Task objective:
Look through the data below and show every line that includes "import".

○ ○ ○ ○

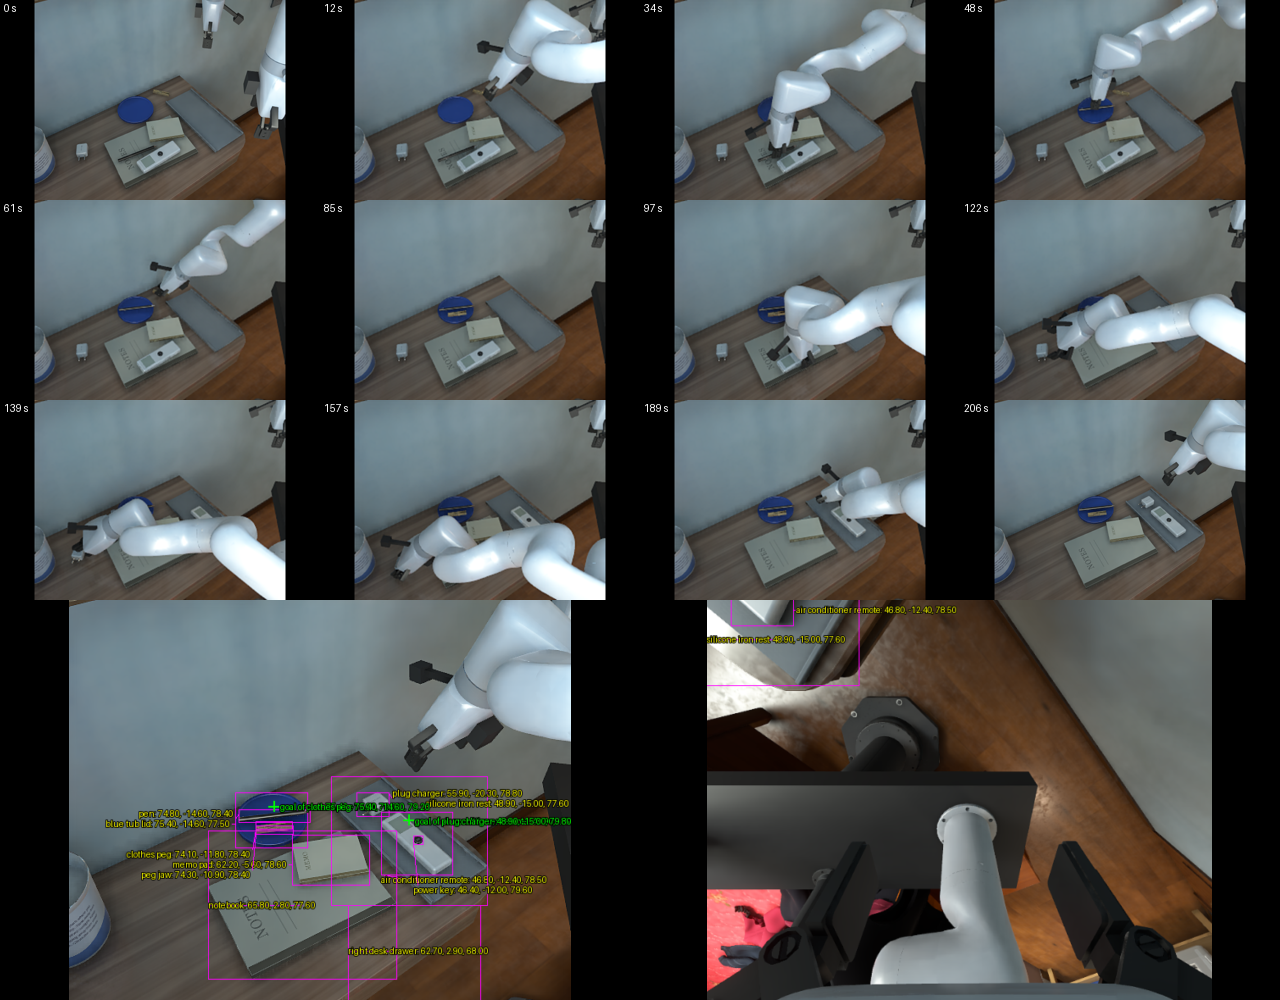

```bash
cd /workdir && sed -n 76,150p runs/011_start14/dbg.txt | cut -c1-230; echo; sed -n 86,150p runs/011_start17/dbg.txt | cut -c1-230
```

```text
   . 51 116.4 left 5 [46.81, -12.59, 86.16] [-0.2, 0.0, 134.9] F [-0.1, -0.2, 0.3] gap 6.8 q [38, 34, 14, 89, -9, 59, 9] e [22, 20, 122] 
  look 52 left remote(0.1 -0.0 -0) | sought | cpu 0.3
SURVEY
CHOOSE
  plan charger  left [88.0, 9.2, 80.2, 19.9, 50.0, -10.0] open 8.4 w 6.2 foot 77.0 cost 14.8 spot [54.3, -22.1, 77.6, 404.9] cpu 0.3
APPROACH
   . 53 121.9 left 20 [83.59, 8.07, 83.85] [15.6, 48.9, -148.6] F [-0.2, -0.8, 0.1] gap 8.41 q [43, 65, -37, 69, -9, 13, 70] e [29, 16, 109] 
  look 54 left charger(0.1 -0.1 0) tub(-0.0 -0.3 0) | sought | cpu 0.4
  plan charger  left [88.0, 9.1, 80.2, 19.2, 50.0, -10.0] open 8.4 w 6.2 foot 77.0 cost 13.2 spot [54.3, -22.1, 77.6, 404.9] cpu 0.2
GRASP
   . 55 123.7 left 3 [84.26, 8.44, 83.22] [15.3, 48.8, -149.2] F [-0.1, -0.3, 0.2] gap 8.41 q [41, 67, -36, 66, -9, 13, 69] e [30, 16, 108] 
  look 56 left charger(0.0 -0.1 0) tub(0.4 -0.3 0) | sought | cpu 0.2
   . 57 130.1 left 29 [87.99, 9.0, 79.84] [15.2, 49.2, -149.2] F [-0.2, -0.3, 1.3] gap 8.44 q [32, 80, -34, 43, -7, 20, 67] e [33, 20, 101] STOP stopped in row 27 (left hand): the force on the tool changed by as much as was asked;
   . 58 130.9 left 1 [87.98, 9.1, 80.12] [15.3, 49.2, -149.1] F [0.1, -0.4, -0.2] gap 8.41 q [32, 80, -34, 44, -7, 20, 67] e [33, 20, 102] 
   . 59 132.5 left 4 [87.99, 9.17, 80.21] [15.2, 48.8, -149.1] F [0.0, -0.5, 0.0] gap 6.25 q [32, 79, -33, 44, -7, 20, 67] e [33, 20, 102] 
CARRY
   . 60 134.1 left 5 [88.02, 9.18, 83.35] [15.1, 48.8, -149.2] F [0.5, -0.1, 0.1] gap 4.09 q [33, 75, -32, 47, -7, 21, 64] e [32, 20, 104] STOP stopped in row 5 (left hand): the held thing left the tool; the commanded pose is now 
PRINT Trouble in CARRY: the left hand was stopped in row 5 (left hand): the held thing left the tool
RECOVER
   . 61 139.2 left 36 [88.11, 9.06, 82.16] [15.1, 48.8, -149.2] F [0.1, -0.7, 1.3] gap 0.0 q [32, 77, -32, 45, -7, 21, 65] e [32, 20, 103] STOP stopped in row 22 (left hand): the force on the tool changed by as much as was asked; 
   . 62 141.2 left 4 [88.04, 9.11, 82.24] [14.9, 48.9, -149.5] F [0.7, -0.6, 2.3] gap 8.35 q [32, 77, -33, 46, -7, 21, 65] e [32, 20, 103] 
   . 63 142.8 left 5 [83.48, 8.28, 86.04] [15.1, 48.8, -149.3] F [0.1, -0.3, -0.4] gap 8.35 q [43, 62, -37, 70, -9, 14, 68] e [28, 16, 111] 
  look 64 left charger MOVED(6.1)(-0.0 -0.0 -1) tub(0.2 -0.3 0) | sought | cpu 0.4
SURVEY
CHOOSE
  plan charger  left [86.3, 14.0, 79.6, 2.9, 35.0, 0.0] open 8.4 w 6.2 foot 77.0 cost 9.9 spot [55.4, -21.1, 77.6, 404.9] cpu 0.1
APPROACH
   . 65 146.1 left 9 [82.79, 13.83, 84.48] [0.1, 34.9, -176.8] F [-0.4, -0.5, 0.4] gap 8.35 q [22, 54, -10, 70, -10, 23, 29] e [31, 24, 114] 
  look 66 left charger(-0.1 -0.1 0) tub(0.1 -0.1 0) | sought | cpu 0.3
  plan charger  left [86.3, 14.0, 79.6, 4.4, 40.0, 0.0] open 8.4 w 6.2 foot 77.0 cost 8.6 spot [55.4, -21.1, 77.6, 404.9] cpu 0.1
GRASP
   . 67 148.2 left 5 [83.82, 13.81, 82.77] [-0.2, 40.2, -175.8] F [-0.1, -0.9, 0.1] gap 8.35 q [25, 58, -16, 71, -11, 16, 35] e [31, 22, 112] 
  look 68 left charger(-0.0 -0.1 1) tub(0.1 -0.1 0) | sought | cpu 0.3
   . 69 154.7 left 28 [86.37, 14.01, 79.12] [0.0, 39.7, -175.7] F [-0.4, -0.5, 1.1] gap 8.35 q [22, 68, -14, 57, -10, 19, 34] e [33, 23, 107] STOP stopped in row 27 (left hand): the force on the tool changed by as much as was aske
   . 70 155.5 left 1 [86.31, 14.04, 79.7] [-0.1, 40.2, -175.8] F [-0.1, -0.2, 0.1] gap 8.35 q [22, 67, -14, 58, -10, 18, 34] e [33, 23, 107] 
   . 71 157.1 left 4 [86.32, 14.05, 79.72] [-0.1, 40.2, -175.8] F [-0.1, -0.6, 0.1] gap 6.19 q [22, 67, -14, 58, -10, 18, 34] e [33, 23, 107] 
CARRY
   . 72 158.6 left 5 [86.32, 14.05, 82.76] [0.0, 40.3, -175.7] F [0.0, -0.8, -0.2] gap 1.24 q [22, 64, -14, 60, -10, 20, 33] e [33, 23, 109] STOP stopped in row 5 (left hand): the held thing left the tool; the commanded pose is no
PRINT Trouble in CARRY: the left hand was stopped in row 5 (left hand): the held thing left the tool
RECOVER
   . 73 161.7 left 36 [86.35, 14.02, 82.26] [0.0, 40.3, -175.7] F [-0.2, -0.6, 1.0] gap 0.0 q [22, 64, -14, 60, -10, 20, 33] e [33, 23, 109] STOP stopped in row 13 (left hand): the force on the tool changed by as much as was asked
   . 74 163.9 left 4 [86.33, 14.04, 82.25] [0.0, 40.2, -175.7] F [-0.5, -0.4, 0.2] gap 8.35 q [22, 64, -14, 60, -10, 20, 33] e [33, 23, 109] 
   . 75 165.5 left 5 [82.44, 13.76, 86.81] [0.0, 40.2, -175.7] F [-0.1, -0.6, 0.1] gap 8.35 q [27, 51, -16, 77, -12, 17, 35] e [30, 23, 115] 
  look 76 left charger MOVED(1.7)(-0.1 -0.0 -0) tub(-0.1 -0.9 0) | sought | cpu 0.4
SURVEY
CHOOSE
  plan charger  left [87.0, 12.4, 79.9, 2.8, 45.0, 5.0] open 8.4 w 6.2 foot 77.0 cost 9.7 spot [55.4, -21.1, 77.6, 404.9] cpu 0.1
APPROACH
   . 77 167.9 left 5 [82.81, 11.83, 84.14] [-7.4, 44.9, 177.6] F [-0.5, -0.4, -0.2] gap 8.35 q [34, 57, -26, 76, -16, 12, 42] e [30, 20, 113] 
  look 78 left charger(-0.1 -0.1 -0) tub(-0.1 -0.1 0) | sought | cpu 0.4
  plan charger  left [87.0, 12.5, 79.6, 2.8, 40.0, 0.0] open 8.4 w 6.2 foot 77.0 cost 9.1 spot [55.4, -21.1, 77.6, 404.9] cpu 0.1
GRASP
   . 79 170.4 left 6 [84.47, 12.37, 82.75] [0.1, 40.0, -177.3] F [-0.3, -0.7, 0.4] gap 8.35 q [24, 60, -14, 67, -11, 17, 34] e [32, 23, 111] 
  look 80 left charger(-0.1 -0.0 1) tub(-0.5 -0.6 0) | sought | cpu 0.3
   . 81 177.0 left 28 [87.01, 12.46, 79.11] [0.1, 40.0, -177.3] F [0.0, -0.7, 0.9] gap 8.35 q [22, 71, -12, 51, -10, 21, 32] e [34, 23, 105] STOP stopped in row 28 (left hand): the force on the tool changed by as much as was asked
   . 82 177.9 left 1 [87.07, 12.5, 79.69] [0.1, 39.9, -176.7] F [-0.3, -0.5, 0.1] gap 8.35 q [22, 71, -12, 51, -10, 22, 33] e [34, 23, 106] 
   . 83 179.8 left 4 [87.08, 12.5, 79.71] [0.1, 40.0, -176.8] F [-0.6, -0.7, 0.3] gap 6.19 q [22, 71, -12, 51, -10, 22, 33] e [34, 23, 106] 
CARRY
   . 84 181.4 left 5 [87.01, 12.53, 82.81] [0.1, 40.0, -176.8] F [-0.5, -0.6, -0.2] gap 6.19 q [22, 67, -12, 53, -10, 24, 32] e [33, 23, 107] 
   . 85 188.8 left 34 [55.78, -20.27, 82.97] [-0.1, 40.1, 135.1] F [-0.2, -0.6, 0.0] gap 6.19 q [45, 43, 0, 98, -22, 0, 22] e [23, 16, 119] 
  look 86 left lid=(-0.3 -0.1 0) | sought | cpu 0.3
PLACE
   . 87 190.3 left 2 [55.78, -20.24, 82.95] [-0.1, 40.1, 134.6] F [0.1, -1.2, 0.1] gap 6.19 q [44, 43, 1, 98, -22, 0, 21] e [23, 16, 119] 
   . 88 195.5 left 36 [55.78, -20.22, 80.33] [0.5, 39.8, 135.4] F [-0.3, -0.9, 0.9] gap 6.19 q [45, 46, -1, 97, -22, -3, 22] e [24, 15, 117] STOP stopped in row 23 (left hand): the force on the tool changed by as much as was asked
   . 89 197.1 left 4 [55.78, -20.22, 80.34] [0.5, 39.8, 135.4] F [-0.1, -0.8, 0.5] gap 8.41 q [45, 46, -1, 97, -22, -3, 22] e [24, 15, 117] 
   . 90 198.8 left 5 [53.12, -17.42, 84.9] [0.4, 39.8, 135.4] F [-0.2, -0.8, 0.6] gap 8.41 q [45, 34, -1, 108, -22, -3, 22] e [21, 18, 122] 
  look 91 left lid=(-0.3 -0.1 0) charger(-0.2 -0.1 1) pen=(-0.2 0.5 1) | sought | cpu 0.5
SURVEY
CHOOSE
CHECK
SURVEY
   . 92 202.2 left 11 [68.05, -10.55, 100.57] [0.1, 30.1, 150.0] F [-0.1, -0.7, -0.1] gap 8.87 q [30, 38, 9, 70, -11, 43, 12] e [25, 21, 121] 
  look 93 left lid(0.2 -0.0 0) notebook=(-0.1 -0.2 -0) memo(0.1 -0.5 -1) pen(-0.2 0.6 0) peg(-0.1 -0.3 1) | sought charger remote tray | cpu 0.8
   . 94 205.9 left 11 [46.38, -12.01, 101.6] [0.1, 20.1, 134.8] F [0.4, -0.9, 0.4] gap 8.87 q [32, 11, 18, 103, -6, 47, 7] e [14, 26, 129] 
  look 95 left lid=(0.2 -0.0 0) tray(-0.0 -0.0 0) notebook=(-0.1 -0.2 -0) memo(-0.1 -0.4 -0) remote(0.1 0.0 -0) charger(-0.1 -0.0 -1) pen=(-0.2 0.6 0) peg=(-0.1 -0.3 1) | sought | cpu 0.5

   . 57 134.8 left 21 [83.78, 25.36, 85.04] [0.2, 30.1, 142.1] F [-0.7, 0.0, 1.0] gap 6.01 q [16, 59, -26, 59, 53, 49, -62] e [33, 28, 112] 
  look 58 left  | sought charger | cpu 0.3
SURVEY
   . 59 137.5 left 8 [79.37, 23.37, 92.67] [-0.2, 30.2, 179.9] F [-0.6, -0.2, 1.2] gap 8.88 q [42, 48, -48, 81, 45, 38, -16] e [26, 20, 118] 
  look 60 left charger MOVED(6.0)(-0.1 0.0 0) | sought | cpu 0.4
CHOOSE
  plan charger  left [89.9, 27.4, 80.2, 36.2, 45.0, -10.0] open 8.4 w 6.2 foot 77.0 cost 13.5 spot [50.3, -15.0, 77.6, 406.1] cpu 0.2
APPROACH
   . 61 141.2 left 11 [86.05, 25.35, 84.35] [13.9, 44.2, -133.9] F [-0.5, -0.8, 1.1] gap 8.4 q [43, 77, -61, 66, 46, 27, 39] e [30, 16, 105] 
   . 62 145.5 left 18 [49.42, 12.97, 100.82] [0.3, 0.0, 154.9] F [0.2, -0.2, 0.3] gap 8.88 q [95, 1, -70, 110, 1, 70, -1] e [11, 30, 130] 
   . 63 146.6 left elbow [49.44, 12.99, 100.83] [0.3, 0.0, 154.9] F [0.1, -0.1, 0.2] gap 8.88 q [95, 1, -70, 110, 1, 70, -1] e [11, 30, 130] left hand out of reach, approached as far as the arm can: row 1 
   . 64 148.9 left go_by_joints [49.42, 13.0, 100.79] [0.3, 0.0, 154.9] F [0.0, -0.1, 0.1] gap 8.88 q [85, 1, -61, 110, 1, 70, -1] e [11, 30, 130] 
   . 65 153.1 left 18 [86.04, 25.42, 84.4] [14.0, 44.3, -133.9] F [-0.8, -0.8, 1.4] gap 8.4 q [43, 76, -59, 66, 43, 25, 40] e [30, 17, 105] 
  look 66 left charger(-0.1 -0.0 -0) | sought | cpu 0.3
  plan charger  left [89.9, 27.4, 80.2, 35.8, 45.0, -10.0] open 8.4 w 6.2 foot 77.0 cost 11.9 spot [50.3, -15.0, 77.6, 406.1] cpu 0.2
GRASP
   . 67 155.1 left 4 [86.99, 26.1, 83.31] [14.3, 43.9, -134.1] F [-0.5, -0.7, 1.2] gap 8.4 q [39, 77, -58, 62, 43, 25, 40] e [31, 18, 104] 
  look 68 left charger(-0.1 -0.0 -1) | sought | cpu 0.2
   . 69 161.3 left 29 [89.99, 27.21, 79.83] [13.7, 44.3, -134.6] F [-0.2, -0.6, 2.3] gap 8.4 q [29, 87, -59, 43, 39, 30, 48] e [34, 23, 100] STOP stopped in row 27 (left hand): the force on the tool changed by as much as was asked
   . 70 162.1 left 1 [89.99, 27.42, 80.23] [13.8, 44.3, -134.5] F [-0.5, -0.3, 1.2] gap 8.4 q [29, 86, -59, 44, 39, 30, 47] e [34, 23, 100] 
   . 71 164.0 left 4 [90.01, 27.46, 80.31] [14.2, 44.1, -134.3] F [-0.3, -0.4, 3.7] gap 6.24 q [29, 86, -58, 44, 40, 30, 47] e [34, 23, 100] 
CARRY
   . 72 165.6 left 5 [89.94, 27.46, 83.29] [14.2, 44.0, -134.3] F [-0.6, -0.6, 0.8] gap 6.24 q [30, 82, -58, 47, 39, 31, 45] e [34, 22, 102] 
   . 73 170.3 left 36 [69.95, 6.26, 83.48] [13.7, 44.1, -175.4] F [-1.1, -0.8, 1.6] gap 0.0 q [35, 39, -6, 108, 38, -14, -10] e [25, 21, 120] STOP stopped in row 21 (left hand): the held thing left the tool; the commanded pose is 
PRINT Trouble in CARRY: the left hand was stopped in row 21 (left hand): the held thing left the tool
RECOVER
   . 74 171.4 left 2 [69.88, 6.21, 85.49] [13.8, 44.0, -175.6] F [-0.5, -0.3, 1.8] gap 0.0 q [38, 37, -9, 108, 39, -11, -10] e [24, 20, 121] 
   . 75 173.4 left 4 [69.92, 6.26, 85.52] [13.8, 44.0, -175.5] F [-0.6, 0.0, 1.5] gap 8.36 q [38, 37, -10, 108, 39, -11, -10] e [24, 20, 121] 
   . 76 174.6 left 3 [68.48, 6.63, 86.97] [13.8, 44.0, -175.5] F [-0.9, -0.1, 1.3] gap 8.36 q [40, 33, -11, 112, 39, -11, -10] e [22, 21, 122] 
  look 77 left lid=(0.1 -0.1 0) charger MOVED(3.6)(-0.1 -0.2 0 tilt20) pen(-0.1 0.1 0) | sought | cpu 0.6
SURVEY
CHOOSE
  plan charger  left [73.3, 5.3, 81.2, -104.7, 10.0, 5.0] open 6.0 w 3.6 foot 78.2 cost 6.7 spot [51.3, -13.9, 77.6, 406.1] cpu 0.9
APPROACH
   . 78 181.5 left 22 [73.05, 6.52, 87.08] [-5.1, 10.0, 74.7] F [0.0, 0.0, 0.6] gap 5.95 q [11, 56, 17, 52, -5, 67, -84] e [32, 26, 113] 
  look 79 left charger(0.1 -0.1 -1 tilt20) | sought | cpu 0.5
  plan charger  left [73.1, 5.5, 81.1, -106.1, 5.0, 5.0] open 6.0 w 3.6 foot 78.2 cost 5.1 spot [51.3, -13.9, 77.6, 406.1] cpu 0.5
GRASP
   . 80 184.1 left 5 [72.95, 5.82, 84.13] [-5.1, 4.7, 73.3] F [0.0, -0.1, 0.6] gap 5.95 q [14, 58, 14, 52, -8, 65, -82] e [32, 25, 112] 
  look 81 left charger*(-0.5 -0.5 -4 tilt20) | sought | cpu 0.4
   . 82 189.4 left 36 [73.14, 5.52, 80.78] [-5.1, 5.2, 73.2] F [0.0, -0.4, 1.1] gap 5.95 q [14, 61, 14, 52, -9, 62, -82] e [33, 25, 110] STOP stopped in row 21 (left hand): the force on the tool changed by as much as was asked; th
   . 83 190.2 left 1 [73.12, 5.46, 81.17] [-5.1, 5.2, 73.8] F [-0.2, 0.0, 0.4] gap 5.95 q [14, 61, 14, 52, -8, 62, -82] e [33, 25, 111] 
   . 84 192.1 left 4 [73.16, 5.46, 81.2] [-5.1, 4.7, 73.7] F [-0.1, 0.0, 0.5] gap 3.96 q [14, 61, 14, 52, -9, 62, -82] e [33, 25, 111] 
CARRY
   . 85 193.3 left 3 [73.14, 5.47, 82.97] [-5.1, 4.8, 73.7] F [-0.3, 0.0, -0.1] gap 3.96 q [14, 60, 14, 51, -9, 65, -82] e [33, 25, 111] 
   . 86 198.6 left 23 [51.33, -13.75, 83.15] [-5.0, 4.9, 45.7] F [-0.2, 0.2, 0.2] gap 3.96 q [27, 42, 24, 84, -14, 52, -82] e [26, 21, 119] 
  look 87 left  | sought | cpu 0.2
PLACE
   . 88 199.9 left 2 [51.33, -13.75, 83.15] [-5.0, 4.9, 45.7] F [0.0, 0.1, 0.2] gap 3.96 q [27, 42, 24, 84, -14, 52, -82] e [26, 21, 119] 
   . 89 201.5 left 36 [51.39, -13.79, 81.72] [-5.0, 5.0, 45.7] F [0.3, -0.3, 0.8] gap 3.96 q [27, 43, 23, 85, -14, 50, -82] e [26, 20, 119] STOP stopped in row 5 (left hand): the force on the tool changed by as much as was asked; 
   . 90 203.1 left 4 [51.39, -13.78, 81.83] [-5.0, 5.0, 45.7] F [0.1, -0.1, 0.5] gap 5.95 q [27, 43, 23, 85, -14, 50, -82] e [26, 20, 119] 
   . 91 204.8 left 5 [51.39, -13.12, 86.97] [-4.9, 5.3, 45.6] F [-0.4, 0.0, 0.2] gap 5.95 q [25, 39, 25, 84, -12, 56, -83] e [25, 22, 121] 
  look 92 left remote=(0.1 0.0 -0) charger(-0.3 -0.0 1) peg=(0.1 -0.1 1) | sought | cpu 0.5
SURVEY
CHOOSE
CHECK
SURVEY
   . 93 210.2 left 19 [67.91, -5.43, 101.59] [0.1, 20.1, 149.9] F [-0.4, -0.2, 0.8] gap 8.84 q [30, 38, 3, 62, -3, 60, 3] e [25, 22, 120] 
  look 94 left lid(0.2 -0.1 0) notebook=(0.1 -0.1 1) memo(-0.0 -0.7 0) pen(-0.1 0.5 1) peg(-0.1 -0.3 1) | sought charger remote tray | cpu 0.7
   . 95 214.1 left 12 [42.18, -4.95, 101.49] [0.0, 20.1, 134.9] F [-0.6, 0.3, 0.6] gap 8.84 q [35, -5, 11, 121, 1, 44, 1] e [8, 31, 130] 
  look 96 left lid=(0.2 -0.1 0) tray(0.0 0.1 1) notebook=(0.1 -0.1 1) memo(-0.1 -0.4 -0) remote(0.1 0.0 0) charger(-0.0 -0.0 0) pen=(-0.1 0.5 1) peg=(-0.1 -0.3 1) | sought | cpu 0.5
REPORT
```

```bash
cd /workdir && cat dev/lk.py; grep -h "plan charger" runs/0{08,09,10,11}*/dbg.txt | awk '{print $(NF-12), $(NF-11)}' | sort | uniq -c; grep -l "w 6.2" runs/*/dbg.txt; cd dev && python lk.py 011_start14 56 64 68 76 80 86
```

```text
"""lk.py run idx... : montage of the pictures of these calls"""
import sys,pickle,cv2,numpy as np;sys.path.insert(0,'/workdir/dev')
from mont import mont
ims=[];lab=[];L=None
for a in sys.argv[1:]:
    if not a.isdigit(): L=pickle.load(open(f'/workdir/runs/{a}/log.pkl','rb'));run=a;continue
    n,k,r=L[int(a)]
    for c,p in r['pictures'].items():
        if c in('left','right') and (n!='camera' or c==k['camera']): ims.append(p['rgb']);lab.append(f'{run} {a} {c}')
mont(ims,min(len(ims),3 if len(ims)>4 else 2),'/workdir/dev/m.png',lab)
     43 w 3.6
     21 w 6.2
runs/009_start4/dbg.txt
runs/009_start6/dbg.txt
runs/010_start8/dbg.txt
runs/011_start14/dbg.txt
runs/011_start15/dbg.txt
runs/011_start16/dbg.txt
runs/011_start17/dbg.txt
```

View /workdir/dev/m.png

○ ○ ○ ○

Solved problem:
import sys,pickle,cv2,numpy as np;sys.path.insert(0,'/workdir/dev')
from mont import mont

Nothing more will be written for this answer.